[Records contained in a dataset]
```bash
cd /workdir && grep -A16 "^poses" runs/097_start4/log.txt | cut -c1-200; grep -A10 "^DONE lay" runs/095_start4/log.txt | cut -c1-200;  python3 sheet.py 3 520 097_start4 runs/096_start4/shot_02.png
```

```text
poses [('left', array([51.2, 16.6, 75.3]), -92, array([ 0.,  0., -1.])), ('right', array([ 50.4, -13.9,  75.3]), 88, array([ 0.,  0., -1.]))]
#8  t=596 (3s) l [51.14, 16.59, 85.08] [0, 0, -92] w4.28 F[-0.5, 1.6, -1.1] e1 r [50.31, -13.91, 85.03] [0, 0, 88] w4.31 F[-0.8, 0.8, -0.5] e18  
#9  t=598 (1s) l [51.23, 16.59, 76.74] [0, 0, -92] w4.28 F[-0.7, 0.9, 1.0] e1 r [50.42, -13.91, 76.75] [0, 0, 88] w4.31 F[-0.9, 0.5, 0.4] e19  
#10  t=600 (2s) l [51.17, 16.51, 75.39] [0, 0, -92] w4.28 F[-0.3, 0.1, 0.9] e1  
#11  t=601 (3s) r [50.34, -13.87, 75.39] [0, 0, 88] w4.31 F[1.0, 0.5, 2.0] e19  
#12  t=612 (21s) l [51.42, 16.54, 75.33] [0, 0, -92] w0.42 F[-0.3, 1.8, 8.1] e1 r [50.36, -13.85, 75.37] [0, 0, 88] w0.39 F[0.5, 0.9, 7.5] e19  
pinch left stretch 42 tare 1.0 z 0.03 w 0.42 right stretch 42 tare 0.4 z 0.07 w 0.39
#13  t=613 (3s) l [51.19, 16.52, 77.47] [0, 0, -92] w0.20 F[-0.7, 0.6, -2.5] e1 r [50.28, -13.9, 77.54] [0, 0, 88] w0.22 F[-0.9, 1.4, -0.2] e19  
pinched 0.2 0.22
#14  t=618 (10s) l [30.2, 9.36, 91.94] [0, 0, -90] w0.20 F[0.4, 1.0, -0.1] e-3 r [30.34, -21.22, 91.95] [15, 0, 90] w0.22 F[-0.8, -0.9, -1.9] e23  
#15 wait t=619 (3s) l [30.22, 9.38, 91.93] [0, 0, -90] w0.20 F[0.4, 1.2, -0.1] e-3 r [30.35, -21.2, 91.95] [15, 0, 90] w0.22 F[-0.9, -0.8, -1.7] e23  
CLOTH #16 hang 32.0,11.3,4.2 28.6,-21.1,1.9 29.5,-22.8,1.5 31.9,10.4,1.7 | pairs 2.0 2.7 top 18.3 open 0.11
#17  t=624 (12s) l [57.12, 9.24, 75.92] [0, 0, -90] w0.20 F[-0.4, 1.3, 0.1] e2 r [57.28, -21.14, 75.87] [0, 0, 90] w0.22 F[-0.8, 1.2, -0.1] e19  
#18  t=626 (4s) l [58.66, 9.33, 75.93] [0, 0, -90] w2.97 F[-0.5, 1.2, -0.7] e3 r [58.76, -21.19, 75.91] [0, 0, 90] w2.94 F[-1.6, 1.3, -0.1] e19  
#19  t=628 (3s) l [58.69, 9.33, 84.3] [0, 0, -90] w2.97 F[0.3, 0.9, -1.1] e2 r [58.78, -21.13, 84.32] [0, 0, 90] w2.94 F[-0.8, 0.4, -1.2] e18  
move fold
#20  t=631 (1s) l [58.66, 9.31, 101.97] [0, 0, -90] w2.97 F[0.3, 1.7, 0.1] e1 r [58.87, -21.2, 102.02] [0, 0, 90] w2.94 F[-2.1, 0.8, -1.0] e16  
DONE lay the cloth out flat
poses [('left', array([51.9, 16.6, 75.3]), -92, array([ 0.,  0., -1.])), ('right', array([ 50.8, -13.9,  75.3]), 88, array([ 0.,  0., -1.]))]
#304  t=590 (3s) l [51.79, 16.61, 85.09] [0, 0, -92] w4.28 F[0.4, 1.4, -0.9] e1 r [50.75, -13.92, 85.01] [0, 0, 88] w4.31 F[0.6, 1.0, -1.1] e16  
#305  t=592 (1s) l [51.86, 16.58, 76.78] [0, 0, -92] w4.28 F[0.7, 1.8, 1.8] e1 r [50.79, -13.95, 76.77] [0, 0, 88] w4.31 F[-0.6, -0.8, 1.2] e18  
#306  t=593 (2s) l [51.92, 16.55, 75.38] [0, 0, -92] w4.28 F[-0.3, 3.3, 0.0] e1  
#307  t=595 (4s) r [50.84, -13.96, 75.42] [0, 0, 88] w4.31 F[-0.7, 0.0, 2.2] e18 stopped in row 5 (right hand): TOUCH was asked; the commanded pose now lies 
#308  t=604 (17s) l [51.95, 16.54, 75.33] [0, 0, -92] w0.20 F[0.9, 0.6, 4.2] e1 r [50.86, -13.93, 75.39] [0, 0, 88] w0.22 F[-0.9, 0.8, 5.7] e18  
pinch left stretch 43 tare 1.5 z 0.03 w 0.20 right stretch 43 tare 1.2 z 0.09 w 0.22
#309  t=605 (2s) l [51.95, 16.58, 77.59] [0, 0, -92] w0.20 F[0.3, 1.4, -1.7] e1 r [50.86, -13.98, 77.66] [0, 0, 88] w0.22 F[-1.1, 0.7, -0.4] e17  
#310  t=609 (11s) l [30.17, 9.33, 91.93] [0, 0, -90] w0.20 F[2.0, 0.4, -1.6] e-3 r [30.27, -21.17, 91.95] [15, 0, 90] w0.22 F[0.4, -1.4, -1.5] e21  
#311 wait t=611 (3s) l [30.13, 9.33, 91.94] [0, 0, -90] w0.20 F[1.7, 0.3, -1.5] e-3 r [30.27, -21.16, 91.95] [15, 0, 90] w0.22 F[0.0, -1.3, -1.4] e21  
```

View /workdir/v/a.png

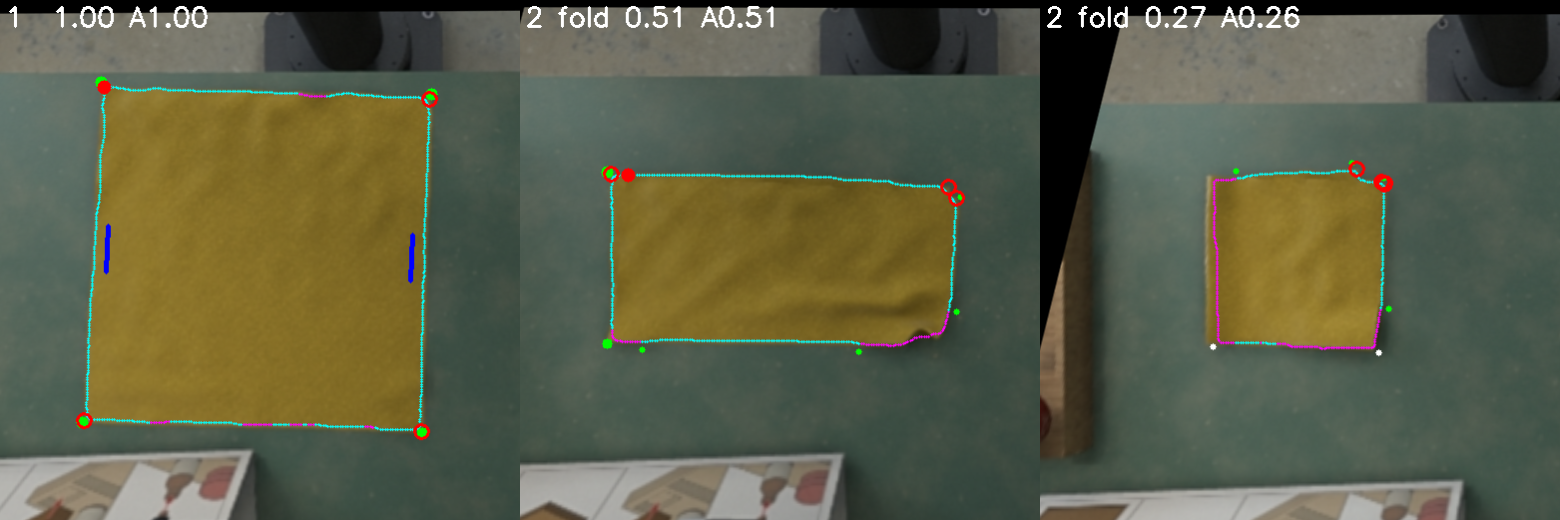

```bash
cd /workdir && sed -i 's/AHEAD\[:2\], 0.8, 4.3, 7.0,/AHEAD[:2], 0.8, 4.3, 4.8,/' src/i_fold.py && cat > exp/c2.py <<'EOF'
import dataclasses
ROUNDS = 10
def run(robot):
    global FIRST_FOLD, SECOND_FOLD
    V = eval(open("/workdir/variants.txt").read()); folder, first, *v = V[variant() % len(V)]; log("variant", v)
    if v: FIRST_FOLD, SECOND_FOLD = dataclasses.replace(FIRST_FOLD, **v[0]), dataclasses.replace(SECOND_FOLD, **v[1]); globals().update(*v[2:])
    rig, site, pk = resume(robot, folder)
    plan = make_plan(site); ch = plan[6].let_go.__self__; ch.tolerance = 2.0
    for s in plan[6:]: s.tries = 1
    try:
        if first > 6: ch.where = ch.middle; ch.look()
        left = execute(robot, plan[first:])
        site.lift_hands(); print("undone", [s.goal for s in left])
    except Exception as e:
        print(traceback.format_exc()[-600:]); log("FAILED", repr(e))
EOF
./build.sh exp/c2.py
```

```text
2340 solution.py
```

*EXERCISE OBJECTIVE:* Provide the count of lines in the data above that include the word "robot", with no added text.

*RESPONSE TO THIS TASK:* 3